The US reports the September monthly budget figures and consumer credit for August today. Investors are well aware of the growing US budget deficit, and although Modern Monetary Theory remains contentious, the fact of the matter is that the large US shortfall is not boosting rates or inflation. The US typically runs a monthly surplus in September, but the surplus last month is expected to be closer to $82 bln after last September’s $119 bln surplus. This will likely push the 12-month rolling average deficit beyond $80 bln. In September 2018, the average deficit was about $64 bln. Consumer credit jumped by $23.3 bln in July, spurred by a $10 bln surge in revolving credit (credit cards), the most in two years. The median forecast had expected only a $16 bln increase in July. Undeterred, the median forecast is for a $15 bln increase in August. Through July, the average increase this year has been about $16.1 bln compared with a $13.2 bln average in the first seven months of 2018.

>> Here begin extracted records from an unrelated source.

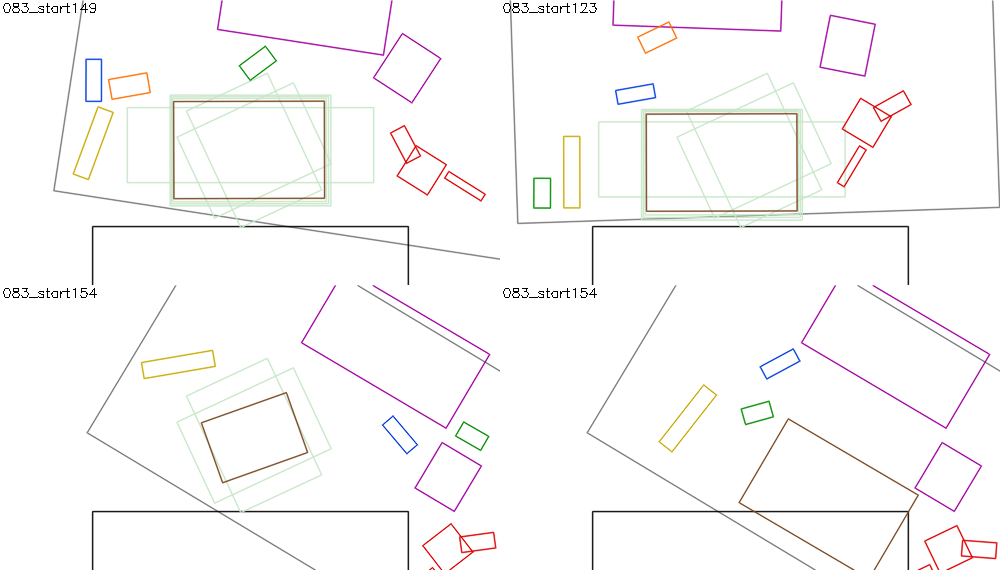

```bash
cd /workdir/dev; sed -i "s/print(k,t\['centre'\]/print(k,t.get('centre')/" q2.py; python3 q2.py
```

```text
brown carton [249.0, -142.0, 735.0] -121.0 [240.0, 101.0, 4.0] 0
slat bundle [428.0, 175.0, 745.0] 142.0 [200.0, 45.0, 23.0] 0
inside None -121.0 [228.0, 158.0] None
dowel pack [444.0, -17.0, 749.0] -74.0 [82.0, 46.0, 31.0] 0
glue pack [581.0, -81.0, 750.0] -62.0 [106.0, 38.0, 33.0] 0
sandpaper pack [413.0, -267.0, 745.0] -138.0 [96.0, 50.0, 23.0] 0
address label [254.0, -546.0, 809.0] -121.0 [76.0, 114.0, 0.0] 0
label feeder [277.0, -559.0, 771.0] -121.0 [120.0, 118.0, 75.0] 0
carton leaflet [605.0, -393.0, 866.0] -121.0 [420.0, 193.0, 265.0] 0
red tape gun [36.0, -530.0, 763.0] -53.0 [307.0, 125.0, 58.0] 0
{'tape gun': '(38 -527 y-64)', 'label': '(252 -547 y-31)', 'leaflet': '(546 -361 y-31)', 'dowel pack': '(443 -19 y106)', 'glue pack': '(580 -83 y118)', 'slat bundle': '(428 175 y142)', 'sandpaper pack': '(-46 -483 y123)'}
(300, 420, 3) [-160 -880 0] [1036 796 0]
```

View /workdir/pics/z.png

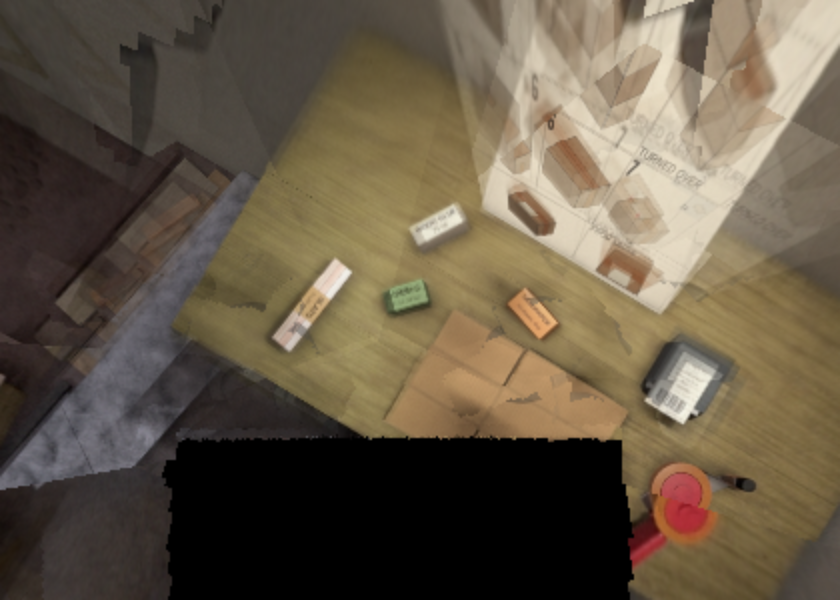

The US dollar is holding above CAD1.33, which it broke above in the middle of last week. The Bank of Canada is one of the few major central banks that has resisted global move to lower rates. However, in the face of the prospect of more Fed cuts, many doubt that the Bank of Canada can hold out long. Initial resistance is seen in the CAD1.3330-CAD1.3340 area.The high set in early September was near CAD1.3380. The US dollar found support near MXN19.50 and is trading higher today. The MXN19.60 area offers the nearby cap, but if the risk-off mood deepens, the dollar can work its way toward MXM19.65-MXN19.70. The Dollar Index is trading within its recent ranges. Support is pegged near 98.70, and resistance is seen between 99.15 and 99.30.